Personal information | ||||
---|---|---|---|---|
Full name | Sydney Wheatley Falding | |||
Born | 5 May 1891 Kirkstall, Yorkshire, England |
|||
Died | 7 November 1959 Leeds, Yorkshire, England |
(aged 68)|||
Batting style | Left-handed | |||
Bowling style | Left-arm fast-medium | |||
Domestic team information | ||||
Years | Team | |||
1927 | West of England | |||
1925–1932 | Devon | |||
1921 | Northamptonshire | |||
1914 | Lincolnshire | |||
Career statistics | ||||
Competition | First-class | |||
Matches | 2 | |||
Runs scored | 8 | |||
Batting average | 2.66 | |||
100s/50s | –/– | |||
Top score | 8 | |||
Balls bowled | 240 | |||
Wickets | 3 | |||
Bowling average | 56.00 | |||
5 wickets in innings | – | |||
10 wickets in match | – | |||
Best bowling | 2/49 | |||
Catches/stumpings | –/– | |||
Source: Cricinfo, 20 March 2011 |
Sydney Wheatley Falding (5 May 1891 – 7 November 1959) was an English cricketer. Falding was a left-handed batsman who bowled left-arm fast-medium. He was born in Kirkstall, Yorkshire.

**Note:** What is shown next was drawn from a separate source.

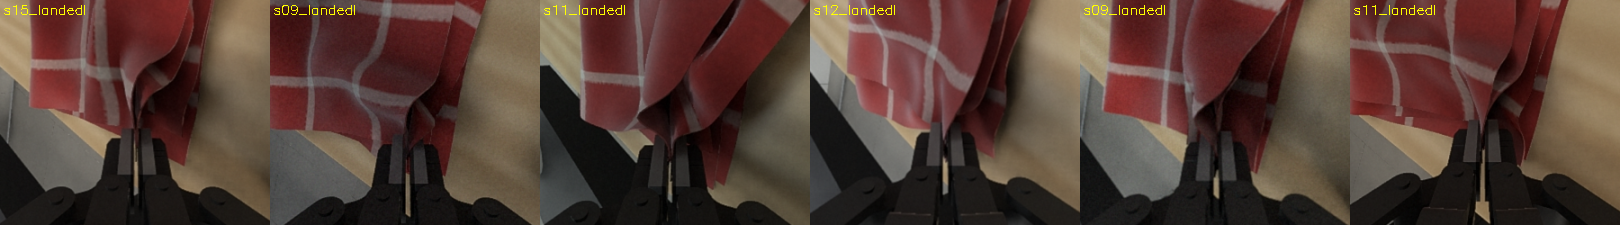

Falding made his debut in county cricket for Lincolnshire in the 1914 Minor Counties Championship, in which played two matches against Suffolk and Cambridgeshire.[1] Following the First World War, Falding made a single first-class appearance for Northamptonshire against the touring Australians. The Australians scored a mammoth 621 in their first-innings, with Falding taking only the wicket of Warwick Armstrong for the cost of 119 runs.[2] He reappeared in county cricket in 1925, playing for Devon in the Minor Counties Championship. From 1925 to 1932, he played 80 matches for Devon.[1] He scored 3,137 runs for Devon at a batting average of 25.29, including several centuries and high score of 162 against Berkshire in 1926.[3] With the ball he took 176 wickets at a bowling average of 18.49.[3] In 1927, he played his final first-class match for the West of England against the touring New Zealanders at the County Ground, Exeter.[4] He took two wickets in the match, those of New Zealand captain Tom Lowry and Ces Dacre.[5]
He died in Leeds, Yorkshire on 7 November 1959.